Revisiter les stratégies d’adaptation à la sécheresse des plantes pour anticiper le devenir des écosystèmes naturels et cultivés
Résumé: De nombreuses régions du monde connaissent une augmentation significative de l’aridité sous l’effet du changement climatique. En Méditerranée, les sécheresses sont de plus en plus longues, précoces, intenses, et génèrent des deficits hydriques saisonniers, annuels ou pluri-annuels parfois extrêmes. Afin d’anticiper la réponse et le devenir des écosystèmes, il est crucial de comprendre (i) comment les plantes s’acclimatent et s’adaptent à des sécheresses sévères et chroniques, (ii) comment elles interagissent entre elles dans ces conditions difficiles et (iii) comment la biodiversité végétale contribue à la résistance/ resilience face à ces changements. Le défi à relever pour décrire et évaluer les différentes formes d’adaptation à la sécheresse des plantes provient du fait qu’elles reposent sur des ajustements physiologiques dynamiques et des co-variations complexes de plusieurs types de traits (physiologiques, hydrauliques, morpho-anatomiques, allométriques, phénologiques…) qui sont difficiles à intégrer à l’échelle du phenotype et qui diffèrent selon les environnements. D’autre part, malgré des attendus théoriques de plus en plus partagés, les effets positifs de la biodiversité (complémentarité, facilitation, effet d’assurance) deviennent très incertains lorsque l’aridité augmente et demandent à être davantage étudiés en considérant plus explicitement les traits des plantes et les mécanismes d’interaction.
Cet exposé sera l’occasion d’aborder ces problématiques dans le contexte particulier des écosystèmes cultivés et pâturés du Nord et du Sud de la Méditerranée. Je présenterai des travaux à la croisée de l’écologie fonctionnelle, de l’écophysiologie et de l’agroécologie sur (i) la variabilité intraspécifique de l’adaptation à la sécheresse chez les espèces pérennes cultivées, et (ii) l’effet des associations d’espèces et de l’agroforesterie sur la résistance/ resilience à la sécheresse. Puis, je proposerai des perspectives de recherche qui visent à poursuivre les efforts d’intégration phénotypique des traits d’adaptation à la sécheresse, la caractérisation des variations intraspécifiques, et l’évaluation de l’importance des interactions entre plantes.

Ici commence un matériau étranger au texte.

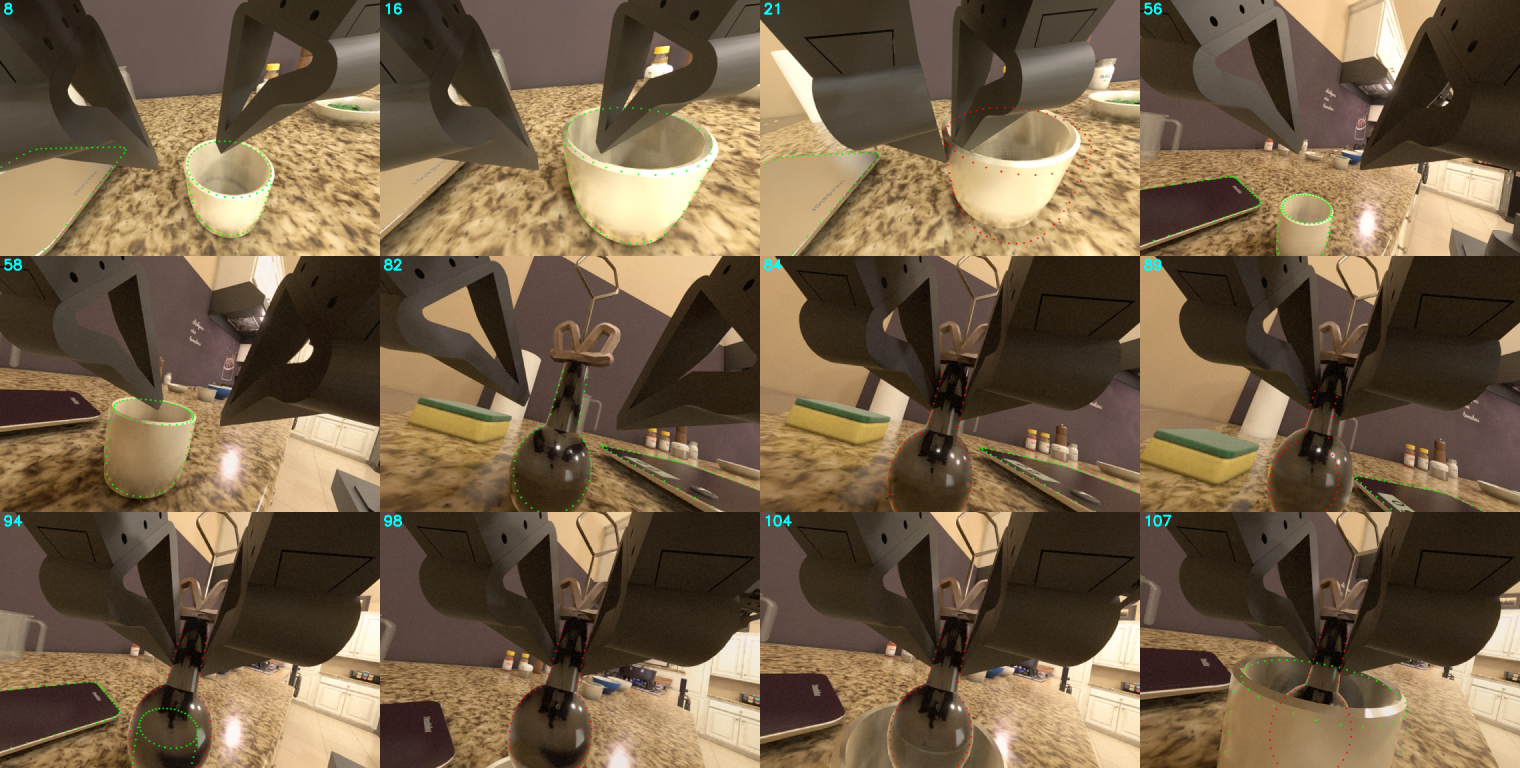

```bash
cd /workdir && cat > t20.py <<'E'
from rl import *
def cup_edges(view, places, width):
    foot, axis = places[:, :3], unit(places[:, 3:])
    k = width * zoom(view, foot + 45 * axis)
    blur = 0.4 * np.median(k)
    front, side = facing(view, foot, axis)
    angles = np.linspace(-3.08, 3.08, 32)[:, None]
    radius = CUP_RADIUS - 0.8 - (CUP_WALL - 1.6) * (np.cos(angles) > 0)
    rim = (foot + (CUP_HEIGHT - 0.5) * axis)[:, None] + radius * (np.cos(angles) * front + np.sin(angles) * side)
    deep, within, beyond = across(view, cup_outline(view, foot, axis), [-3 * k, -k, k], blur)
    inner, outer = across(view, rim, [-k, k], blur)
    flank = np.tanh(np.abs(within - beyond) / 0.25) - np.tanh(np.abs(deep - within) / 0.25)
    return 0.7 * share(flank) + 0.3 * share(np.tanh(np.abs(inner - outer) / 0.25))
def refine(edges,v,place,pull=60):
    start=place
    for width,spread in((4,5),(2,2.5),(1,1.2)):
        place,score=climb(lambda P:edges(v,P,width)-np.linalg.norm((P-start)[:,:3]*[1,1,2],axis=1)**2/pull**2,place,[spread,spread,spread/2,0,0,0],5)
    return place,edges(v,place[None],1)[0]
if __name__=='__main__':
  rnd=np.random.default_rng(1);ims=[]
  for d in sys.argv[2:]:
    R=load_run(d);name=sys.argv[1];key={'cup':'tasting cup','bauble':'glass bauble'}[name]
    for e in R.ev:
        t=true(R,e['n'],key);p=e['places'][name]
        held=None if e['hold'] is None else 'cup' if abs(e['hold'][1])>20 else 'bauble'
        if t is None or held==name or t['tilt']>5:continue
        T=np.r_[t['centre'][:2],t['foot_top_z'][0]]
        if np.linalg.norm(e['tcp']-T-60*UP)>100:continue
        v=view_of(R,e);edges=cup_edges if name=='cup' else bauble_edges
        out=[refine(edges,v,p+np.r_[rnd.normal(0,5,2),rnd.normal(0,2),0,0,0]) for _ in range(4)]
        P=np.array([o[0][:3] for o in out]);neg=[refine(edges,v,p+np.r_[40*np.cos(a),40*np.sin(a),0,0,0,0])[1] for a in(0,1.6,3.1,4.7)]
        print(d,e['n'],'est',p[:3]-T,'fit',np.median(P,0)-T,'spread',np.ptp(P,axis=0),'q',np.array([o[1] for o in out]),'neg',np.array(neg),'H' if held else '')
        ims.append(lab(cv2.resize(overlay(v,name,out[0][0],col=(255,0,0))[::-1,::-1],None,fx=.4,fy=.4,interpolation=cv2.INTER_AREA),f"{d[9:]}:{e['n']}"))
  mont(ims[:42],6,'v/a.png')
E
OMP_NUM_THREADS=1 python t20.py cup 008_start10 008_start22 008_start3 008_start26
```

Je discuterai de l’opportunité d’étendre ce travail le long de gradients environnementaux dans des biomes marqués par l’aridité (Méditerranée, déserts) ou pour lesquels les sécheresses saisonnières sont une préoccupation grandissante (tropiques humides, milieux insulaires), en relation avec le production de données standardisées pour des analyses comparatives et la modélisation des écosystèmes.